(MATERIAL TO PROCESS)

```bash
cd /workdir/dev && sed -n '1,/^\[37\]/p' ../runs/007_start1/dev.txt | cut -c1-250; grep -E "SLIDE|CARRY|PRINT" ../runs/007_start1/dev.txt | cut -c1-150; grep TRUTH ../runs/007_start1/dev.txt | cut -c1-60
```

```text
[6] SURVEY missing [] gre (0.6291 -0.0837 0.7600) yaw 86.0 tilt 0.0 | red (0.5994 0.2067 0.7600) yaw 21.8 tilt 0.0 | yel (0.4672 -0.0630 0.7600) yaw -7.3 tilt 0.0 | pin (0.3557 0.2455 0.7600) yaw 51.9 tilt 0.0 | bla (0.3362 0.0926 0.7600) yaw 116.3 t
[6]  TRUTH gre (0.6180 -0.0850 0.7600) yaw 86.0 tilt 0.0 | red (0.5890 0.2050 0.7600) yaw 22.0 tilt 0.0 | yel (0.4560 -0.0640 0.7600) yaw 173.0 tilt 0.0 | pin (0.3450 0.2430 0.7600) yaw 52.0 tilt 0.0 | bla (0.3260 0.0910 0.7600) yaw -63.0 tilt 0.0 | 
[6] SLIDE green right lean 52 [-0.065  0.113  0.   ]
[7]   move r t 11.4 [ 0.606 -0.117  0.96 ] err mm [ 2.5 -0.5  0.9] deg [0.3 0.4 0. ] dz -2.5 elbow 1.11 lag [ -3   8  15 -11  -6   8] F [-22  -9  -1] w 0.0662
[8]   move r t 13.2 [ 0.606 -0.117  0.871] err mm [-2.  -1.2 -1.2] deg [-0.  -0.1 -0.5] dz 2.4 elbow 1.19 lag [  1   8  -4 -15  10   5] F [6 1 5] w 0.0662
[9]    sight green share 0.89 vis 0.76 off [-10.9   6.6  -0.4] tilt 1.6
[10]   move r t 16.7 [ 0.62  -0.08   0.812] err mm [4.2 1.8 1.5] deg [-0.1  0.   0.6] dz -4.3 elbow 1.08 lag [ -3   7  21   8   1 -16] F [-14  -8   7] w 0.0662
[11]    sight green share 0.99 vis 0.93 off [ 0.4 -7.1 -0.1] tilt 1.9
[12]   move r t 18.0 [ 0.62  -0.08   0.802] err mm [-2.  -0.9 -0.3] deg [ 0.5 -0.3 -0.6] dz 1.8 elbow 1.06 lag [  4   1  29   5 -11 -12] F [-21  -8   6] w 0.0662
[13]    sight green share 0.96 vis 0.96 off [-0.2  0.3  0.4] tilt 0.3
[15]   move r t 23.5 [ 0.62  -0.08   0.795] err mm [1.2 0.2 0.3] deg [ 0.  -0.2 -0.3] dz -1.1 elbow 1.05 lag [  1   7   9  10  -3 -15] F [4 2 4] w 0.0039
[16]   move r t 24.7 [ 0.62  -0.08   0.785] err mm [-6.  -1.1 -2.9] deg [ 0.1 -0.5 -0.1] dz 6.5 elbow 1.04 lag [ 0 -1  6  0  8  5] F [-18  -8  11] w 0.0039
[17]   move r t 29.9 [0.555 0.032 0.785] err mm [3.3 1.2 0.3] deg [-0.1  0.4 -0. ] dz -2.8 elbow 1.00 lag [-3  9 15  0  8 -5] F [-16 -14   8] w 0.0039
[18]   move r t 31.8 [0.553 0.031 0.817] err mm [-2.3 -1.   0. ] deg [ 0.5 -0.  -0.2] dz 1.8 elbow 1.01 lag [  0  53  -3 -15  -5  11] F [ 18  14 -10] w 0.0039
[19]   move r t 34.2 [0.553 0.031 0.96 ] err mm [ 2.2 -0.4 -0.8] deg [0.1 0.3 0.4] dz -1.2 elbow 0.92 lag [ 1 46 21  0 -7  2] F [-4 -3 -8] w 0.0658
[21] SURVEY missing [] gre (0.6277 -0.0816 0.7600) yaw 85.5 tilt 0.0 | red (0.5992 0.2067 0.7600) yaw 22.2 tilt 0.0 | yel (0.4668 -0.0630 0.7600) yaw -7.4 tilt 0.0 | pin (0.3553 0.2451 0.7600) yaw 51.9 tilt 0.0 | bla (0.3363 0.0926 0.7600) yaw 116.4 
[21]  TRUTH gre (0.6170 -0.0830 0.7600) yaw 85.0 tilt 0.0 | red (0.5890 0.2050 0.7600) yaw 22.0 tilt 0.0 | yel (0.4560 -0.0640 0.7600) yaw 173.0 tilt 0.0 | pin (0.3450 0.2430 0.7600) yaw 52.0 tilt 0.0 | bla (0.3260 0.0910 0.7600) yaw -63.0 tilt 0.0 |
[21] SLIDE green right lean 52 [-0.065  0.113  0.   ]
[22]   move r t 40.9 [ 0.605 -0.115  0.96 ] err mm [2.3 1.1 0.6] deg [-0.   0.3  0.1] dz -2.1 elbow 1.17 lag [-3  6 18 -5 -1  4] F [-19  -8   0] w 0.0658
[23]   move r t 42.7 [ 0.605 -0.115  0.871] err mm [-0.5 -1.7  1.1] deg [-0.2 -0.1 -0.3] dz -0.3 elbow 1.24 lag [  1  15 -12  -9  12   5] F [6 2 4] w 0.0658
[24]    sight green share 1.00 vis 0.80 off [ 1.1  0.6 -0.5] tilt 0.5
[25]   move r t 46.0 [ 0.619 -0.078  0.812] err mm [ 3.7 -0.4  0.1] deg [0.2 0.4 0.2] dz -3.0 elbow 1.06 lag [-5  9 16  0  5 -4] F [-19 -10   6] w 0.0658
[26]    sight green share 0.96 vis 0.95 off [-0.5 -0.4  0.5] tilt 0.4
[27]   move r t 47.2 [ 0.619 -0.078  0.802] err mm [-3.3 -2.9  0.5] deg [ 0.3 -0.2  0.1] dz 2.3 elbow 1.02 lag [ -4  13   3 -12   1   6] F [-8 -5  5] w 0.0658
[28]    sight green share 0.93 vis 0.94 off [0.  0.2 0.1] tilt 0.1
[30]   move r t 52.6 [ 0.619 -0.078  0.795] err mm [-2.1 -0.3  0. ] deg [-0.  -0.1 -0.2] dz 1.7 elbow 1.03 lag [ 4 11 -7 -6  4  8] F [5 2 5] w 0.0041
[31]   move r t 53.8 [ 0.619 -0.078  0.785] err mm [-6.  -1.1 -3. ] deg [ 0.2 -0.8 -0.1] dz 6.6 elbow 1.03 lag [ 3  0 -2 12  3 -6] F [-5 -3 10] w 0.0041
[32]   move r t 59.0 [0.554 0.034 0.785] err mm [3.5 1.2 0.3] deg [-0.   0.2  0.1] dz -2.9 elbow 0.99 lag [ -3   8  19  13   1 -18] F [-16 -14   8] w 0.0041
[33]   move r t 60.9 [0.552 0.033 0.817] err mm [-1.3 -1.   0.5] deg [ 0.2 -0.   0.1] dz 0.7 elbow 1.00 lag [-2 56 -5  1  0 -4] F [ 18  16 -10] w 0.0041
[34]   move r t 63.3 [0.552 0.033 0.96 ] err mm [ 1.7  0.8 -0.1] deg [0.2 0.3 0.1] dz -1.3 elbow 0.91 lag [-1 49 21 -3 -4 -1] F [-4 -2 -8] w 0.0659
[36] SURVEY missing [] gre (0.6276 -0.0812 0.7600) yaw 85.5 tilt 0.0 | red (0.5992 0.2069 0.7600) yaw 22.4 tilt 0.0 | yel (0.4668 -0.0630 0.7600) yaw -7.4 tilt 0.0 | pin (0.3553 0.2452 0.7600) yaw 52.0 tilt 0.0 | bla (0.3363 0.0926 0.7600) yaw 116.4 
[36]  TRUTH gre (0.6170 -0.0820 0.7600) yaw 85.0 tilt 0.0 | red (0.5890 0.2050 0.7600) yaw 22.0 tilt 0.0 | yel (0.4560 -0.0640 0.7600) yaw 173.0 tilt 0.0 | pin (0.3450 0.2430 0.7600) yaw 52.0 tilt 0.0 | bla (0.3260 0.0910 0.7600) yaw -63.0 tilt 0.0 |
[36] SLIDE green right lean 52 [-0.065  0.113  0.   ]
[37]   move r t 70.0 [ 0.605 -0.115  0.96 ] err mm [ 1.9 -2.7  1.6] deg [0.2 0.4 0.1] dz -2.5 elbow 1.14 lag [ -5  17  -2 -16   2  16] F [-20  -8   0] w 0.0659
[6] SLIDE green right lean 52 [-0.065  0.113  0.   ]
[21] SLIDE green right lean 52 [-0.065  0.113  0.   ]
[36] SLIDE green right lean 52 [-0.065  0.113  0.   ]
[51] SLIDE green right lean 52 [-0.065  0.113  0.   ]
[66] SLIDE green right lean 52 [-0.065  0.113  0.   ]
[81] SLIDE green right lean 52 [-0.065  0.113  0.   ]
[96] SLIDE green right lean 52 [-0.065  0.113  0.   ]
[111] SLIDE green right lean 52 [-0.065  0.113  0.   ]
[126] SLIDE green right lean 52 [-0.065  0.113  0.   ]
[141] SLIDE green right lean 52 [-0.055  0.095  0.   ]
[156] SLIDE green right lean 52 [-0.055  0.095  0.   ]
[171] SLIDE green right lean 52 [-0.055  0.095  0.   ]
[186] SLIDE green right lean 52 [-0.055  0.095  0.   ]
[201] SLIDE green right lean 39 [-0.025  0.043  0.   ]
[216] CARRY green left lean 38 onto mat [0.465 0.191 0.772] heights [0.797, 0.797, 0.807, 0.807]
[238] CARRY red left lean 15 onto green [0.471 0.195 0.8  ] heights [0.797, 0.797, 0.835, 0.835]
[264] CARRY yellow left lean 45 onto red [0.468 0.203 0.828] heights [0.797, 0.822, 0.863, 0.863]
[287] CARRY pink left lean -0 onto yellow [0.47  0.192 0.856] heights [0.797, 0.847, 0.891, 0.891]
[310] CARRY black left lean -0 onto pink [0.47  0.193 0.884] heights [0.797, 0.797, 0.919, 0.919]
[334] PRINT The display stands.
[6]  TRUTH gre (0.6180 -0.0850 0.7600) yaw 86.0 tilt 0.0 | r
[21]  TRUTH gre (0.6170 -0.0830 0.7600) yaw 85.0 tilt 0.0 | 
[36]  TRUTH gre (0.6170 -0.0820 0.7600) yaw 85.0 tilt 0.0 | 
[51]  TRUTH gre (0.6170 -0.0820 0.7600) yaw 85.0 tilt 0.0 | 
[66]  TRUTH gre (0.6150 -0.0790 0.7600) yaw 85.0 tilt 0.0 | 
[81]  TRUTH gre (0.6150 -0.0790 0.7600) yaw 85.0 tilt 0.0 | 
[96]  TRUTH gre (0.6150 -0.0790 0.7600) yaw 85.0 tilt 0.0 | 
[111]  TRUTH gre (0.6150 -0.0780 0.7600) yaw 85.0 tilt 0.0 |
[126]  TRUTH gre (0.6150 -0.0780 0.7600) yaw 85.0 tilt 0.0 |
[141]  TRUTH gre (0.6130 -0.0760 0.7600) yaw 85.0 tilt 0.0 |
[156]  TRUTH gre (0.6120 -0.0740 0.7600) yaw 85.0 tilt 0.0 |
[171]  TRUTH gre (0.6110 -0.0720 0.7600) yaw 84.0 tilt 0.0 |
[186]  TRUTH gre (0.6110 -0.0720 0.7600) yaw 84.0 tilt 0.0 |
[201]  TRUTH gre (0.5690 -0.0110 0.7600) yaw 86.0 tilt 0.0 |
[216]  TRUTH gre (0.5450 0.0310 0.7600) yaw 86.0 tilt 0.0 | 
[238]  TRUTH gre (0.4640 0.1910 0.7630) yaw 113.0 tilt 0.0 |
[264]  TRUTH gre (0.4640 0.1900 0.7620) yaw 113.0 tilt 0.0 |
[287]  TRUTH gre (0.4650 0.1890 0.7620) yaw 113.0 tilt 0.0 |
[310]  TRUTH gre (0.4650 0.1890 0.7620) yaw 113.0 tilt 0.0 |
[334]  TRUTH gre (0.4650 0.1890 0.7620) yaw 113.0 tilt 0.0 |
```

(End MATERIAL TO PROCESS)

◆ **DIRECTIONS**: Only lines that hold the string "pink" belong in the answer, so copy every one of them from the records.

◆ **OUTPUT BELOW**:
[287] CARRY pink left lean -0 onto yellow [0.47  0.192 0.856] heights [0.797, 0.847, 0.891, 0.891]
[310] CARRY black left lean -0 onto pink [0.47  0.193 0.884] heights [0.797, 0.797, 0.919, 0.919]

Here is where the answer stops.